Vielleicht ist Maltzans Idee einer „Architektur für alle“ auch etwas typisch Amerikanisches. Denn die meisten im Land haben Vorfahren, die einst vor Hunger und Verfolgung in die Neue Welt flohen. Maltzans Häuser richten sich aber nicht nur an die Ärmsten. Er baut auch Apartmenthäuser für den Mittelstand. Und die stellen die Lebensentwürfe wie man sie seit den 50er-Jahren kennt, in Frage. Jede Familie kaufte sich einen Bungalow und mindestens zwei Autos, um aus den Suburbs zur Arbeit zu kommen. Seither wird ein Großteil des Einkommens für Miete, Kredite und Autos ausgegeben. Könnte das auch anders aussehen? Könnte man ein entspannteres Leben führen, wenn man Dinge und Räume teilt und mitten in der Stadt wohnt? Maltzans gebaute Antworten stehen für ein grundlegend neues Raumdenken. Statt eine Stadt in Straßen, Plätze und Wohnungen zu unterteilen, baut er Häuser wie kleine Städte. Mikrodörfer, in denen Nachbarn eine Ersatzfamilie bilden können für das Kind, dessen Vater von Montag bis Freitag in einer anderen Stadt arbeitet.

Los Angeles gilt als Wiege der modernen Architektur

Richard Neutra, Rudolph Schindler, Pierre Koenig oder John Lautner beeinflussten mit ihren Bauten eine ganze Generation von Architekten. Sie begründeten ab den 1920er Jahren den kalifornischen Stil, der für große Leichtigkeit und Transparenz steht – und die Westküstenarchitektur bis weit in die 1960er Jahre prägte.

Inner City Arts Campus in Los Angeles
Leuchtturmprojekt: Mehr als 10.000 gefährdete Jugendliche pro Jahr finden im Inner City Arts Campus (weißer Komplex, Foto) Möglichkeiten zur Kunstgestaltung. © Foto Getty Images
New Carver Apartments in Los Angeles
Optimismus strahlt auch das Innere der New Carver Apartments aus.

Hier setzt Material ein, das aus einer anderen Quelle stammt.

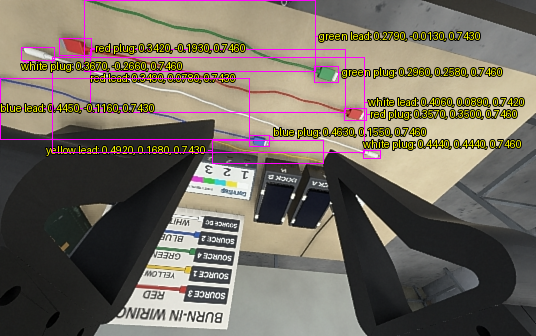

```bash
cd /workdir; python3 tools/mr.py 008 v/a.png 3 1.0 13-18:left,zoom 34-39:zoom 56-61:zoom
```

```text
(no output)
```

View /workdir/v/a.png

In den Häusern können aber auch unkonventionelle „postfamiliäre Gruppen“ leben. Der Anteil traditioneller Familien an der Bevölkerung liegt in vielen Städten mittlerweile unter dreißig Prozent. Dass vielleicht ein Rentner oder ein alleinerziehender Vater gar nicht in einer Singlekiste, sondern lieber in anderen Strukturen leben möchte, wird von vielen Bauherren und Architekten nicht bedacht. Doch diese Personen sind keine Sonderfälle, sondern Teil einer neuen Bevölkerungsmehrheit. Über Jahrhunderte waren „erweiterte Familien“ ohnehin der Normalfall: In einem Handwerkerhaus lebte die Kernfamilie eng zusammen mit Knechten und Mägden, Lehrlingen und wechselnden Gästen. So gesehen sind die futuristischen weißen Dörfer, die Maltzan im Niemandsland von Los Angeles anlegt, auch eine Erinnerung an eine uralte Lebensform, die vielleicht auch unsere Zukunft ist.